Ces livres incluent «Amateka ya Jenoside yakorewe Abatutsi mu yahoze ari Perefegitura ya Cyangugu», écrit par le chercheur Donatien Nikuze, «Amateka ya Jenoside yakorewe Abatutsi mu yahoze ari Perefegitura ya Gitarama» écrit par le rechercheur Faustin Mafezweh et le livre «Ubuhamya bwa bamwe mu Batutsi bakorewe itotezwa n'iyirukanwa mu mashuri makuru n'ayisumbuye mu mwaka wa 1973 » par Gérard Ntashamaje, tous du Centre de la CNLG pour recherche et documentation sur le génocide.
Les résultats des études montrent que la ségrégation ethnique et régionale faisait partie des faits qui ont divisé les Rwandais effectués par des colonisateurs belges et des missionnaires de l'Église catholique. Ils ont utilisé certains politiciens, dont Kayibanda Grégoire, Habyarimana Joseph Gitera, Mbonyumutwa Dominique et d'autres. La discrimination et la haine contre les Tutsi ont abouti à des actes de violence perpétrés contre les Tutsi depuis décembre 1959 et même par la suite sous les régimes des présidents Kayibanda Grégoire et Habyarimana Juvénal.
Dans l'ancienne préfecture de Gitarama, les massacres et les actes de violence contre les Tutsi ont commencé le 3 octobre 1959 dans ce qui était autrefois la chefferie de Ndiza et se sont étendus à d'autres chefferies. Les citoyens hutus et tutsis de différentes régions des chefferies de Rukoma et d'Amayaga qui soutenaient la monarchie ont riposté aux attaques des partisans du PARMEHUTU et de l'APROSOMA; ce qui exigeât le colonel Guy Logiest qu'il utilise l'armée congolaise alors connue sous le nom d'armée de Kamina (ingabo za Kamina) pour les combattre et les dissoudre. Les actes de tuer les Tutsi, les expulser et brûler leurs maisons ont été largement commis lors des scrutins référendaires de septembre 1961 et après.
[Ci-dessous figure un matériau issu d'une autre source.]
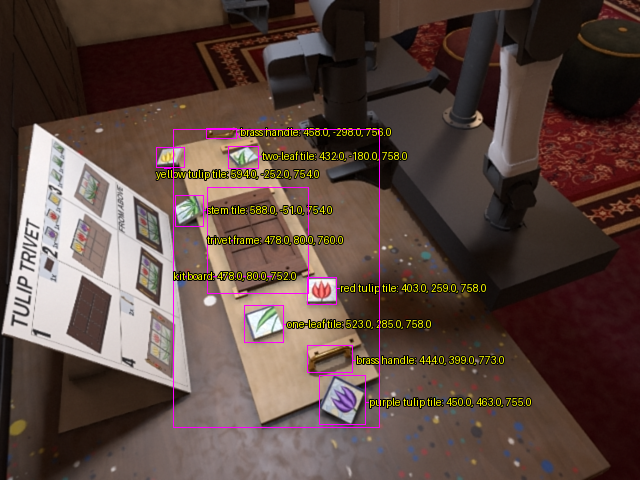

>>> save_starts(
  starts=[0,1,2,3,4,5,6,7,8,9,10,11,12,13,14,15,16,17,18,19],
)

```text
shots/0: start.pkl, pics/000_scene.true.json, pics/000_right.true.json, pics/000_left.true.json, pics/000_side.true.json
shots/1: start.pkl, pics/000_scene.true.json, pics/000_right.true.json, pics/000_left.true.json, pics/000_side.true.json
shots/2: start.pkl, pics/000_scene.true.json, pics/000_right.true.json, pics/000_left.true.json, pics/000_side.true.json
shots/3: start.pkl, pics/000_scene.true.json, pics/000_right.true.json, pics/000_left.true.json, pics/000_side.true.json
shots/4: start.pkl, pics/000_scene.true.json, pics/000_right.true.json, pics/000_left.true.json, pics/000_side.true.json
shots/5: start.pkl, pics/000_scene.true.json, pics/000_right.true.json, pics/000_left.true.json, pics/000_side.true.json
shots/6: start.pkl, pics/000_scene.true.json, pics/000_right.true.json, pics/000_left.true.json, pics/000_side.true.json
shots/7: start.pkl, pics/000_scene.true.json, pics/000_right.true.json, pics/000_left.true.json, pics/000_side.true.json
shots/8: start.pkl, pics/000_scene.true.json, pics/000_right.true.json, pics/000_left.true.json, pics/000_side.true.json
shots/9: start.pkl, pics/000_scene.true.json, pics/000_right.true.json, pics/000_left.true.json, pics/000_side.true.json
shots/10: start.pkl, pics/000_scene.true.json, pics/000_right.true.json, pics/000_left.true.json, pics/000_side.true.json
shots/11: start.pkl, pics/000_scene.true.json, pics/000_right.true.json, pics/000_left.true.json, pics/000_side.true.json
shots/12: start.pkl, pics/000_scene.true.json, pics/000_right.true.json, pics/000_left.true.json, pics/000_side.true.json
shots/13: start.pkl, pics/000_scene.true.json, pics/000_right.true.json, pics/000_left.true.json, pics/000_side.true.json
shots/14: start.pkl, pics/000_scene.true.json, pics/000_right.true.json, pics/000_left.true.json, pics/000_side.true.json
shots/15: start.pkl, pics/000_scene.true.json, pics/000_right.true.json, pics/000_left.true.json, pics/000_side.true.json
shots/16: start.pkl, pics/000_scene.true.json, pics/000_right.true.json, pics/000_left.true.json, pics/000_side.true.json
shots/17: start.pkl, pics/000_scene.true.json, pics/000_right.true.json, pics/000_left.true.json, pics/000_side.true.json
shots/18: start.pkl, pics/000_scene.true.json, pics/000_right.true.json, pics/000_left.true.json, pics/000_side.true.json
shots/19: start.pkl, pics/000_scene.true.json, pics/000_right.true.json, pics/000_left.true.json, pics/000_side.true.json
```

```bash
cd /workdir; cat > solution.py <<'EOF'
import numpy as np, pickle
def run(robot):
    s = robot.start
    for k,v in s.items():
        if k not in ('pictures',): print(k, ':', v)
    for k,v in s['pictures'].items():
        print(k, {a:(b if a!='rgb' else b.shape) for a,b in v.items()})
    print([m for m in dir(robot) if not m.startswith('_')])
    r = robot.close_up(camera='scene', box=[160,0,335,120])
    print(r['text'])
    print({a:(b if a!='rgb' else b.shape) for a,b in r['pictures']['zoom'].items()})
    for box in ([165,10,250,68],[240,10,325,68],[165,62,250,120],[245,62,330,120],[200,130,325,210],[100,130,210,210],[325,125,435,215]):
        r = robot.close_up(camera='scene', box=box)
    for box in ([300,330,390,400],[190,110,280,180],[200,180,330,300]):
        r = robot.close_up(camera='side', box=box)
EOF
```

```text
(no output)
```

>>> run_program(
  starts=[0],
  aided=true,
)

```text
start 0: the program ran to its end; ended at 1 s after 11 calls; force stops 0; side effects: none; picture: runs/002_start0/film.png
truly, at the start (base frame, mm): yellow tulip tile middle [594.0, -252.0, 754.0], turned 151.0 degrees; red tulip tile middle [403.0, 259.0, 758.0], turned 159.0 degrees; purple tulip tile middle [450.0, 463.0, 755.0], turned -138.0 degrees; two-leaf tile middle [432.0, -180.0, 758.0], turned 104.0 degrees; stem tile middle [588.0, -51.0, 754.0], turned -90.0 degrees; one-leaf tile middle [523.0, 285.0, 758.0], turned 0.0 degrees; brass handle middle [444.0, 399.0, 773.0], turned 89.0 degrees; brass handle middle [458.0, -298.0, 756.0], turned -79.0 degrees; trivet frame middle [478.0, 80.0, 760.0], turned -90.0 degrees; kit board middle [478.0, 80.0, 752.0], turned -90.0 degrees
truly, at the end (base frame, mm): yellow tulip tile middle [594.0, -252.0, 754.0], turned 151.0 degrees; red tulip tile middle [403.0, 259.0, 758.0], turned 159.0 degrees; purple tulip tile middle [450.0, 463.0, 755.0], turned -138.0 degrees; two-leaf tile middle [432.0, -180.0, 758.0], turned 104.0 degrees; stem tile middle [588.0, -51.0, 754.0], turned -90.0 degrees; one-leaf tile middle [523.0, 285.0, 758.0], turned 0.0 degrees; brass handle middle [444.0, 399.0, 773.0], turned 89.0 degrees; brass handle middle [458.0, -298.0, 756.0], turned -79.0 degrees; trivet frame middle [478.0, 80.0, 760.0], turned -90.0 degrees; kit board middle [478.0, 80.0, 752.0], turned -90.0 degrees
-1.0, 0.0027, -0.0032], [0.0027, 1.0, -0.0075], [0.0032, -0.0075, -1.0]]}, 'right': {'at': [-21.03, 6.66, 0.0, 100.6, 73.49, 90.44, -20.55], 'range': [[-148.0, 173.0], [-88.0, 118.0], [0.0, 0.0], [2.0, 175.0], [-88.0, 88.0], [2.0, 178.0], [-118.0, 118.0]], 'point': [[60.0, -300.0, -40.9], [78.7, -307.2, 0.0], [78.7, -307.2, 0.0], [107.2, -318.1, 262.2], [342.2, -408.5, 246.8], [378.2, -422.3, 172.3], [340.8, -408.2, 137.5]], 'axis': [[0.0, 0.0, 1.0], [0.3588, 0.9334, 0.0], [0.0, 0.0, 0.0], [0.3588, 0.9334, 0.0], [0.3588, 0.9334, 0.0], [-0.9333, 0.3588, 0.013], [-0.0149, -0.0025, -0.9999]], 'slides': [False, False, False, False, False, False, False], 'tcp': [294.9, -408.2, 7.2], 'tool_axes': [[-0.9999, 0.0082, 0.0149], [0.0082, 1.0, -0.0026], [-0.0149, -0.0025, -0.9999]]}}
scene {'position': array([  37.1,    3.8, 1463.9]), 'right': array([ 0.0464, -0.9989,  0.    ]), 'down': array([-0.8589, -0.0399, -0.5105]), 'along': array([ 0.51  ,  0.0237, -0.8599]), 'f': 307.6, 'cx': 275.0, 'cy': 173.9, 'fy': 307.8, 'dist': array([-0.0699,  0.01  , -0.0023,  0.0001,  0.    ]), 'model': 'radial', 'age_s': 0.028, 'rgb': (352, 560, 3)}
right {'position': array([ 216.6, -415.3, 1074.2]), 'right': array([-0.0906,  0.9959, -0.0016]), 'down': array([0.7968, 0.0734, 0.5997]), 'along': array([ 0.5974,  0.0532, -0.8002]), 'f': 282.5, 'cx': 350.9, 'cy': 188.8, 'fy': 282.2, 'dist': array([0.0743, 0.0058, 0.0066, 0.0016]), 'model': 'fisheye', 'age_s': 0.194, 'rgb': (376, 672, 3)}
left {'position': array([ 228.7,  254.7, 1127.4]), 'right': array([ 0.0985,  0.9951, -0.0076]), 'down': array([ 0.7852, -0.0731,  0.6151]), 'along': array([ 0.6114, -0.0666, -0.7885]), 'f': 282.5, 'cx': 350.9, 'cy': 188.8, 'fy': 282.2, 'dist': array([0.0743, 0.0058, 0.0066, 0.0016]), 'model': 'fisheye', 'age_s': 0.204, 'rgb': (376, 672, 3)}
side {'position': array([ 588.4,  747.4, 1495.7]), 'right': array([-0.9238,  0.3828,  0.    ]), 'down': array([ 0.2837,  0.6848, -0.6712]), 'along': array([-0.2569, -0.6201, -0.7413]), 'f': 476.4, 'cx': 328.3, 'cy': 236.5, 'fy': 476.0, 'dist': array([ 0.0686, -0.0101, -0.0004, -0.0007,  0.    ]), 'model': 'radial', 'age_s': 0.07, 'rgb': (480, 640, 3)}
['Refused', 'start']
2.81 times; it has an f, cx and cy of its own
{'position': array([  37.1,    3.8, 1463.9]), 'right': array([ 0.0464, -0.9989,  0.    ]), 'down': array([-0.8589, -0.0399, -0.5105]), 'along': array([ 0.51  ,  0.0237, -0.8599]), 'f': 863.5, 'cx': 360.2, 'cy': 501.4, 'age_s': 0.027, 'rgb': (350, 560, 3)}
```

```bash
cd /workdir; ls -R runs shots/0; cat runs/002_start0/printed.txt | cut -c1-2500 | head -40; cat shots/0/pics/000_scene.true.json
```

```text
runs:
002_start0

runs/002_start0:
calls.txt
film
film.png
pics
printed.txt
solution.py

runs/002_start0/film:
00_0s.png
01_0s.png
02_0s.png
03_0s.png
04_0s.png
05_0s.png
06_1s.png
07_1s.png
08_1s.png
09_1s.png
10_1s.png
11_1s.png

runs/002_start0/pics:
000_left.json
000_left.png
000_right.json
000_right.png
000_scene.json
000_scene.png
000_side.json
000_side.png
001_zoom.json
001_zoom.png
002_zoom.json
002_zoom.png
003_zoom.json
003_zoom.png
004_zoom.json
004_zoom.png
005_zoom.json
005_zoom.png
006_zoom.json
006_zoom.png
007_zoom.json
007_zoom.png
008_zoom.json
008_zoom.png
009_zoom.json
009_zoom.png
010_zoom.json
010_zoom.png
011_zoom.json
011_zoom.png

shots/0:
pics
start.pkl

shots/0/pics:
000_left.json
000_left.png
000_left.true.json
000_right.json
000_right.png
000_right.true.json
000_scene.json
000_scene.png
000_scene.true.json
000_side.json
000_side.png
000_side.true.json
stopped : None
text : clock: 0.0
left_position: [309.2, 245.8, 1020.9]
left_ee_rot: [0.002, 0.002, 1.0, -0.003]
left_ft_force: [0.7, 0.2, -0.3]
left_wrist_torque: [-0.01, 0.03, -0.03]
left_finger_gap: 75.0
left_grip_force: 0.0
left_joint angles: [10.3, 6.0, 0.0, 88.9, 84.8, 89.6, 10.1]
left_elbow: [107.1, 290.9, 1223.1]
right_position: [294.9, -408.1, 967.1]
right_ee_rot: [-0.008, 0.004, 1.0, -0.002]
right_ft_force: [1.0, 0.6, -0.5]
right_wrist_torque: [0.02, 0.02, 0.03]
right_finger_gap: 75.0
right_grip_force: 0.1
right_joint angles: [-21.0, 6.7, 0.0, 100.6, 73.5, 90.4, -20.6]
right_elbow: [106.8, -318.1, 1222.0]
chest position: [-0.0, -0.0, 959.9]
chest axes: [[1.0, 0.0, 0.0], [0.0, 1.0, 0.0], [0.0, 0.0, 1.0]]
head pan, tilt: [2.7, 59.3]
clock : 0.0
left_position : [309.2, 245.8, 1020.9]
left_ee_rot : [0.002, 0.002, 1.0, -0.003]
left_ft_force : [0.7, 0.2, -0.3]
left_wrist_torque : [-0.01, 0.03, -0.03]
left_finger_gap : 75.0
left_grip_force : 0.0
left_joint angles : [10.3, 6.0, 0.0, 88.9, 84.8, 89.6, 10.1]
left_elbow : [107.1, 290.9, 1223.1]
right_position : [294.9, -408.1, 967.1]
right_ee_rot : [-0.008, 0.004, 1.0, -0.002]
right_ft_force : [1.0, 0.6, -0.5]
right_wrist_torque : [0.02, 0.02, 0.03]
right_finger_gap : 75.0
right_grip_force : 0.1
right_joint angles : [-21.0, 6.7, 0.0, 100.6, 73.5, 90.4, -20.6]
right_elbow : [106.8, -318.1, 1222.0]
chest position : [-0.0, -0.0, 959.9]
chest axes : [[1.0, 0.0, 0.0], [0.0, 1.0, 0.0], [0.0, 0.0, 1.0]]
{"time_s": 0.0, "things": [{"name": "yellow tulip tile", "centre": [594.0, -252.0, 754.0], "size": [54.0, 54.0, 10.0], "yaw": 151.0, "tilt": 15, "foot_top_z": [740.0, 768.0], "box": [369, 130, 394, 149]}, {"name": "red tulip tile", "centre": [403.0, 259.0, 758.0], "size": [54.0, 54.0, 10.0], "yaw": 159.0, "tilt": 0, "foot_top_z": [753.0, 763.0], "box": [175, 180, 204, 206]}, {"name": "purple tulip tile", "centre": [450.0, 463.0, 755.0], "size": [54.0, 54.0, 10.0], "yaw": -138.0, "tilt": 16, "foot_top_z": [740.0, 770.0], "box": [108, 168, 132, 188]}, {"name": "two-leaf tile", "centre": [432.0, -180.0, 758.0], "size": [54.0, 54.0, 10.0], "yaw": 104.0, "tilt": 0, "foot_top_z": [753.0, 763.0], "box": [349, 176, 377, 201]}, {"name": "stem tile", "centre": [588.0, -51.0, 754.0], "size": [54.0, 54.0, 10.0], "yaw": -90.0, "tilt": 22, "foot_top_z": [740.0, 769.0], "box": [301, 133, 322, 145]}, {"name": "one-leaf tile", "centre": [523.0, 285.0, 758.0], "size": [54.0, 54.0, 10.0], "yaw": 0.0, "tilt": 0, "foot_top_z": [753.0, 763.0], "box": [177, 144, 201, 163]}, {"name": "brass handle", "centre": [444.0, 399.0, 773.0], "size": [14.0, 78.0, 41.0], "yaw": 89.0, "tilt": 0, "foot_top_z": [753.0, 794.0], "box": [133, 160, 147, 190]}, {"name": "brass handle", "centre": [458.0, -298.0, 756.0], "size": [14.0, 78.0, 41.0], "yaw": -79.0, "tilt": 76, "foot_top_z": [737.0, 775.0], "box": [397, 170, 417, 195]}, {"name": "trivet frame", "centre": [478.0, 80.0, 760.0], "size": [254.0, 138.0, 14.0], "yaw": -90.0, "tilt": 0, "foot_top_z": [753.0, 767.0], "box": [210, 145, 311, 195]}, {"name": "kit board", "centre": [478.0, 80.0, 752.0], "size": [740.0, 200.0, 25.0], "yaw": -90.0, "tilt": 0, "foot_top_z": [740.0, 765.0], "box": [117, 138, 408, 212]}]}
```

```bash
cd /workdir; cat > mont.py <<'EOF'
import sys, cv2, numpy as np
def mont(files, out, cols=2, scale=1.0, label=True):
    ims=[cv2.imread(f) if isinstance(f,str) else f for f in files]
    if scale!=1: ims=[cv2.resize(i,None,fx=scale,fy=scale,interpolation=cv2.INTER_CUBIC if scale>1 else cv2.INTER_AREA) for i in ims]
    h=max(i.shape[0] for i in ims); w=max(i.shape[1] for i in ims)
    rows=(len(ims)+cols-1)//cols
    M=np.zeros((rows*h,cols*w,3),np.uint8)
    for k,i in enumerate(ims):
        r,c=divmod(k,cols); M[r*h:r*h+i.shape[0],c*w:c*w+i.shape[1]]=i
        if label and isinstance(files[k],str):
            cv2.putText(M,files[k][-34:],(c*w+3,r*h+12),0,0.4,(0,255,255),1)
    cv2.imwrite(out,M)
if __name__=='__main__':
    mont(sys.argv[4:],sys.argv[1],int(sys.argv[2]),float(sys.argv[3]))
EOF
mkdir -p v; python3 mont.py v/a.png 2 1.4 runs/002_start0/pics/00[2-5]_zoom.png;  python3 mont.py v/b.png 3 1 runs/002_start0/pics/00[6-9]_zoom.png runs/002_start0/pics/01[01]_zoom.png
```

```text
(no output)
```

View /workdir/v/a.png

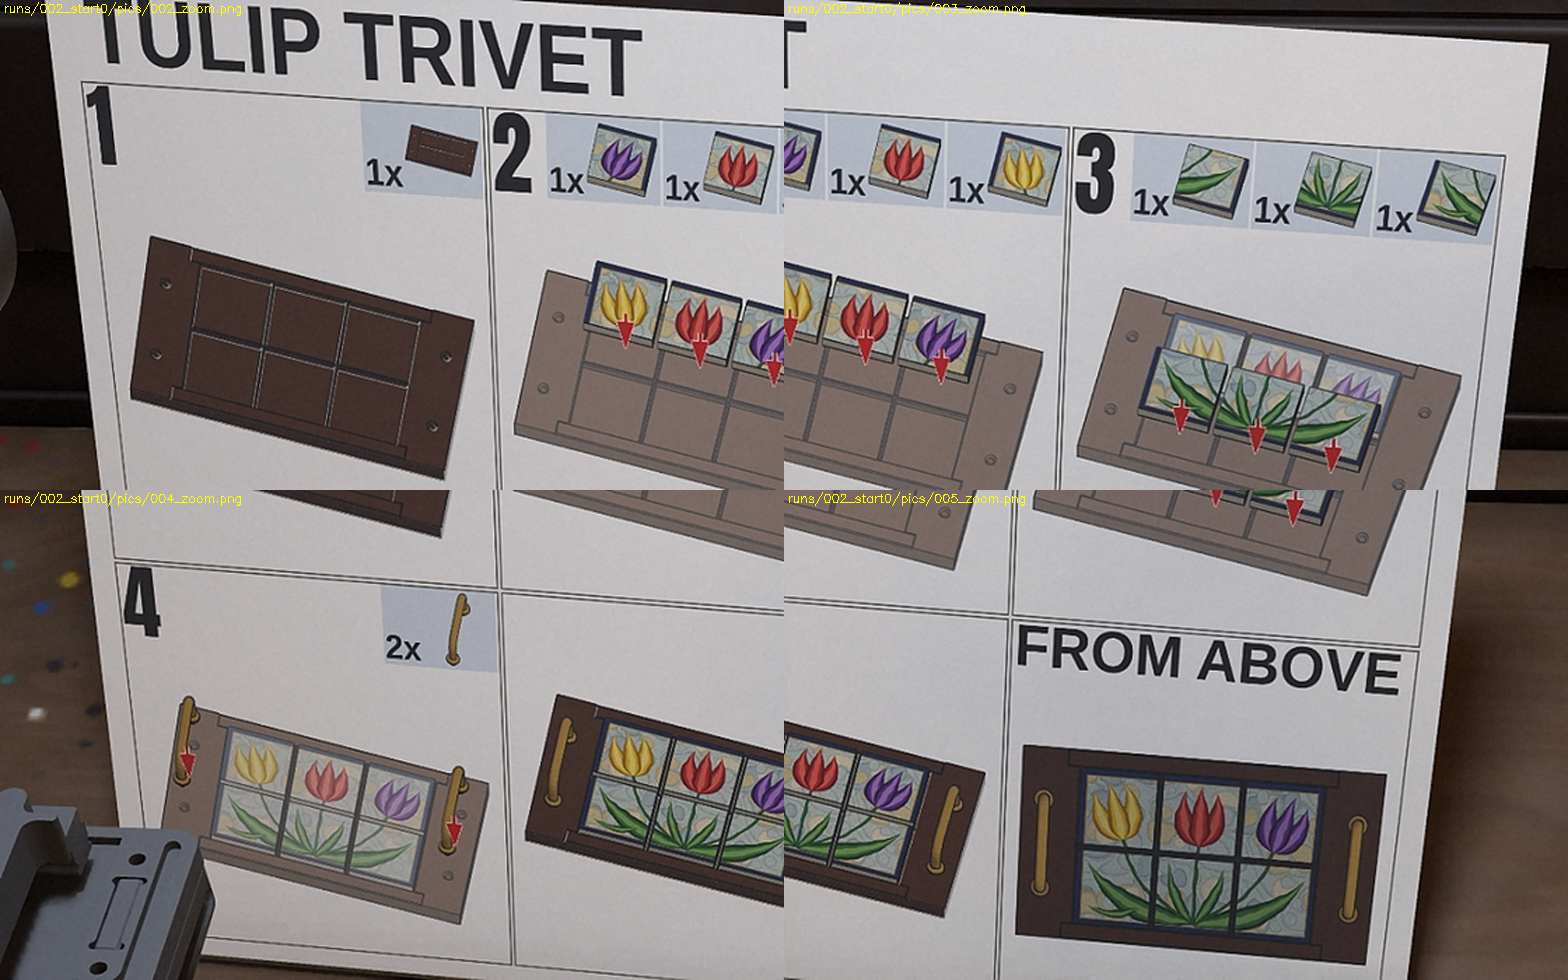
Tuer les Tutsi, les torturer et les marginaliser est l'une des caractéristiques du régime du président Kayibanda Grégoire. Pendant son régime, les Tutsi ont été massacrés en série, notamment en octobre 1963, février et mars 1973.
Après que le général major Juvénal Habyarimana Juvénal a renversé le président Kayibanda Grégoire le 5 juillet 1973, les Tutsi de l'ancienne préfecture de Gitarama ont savouré une courte période de paix, ceux qui s'étaient enfuis ont commencé à regagner leurs foyers abandonnés. Mais cette paix n'a pas duré longtemps car le président Habyarimana a lui aussi mis des limites aux Tutsi qui voulaient rentrer dans leur pays. Il a continué dans la même ligne de discrimination et de ségrégation, en gardant les Tutsi en marge.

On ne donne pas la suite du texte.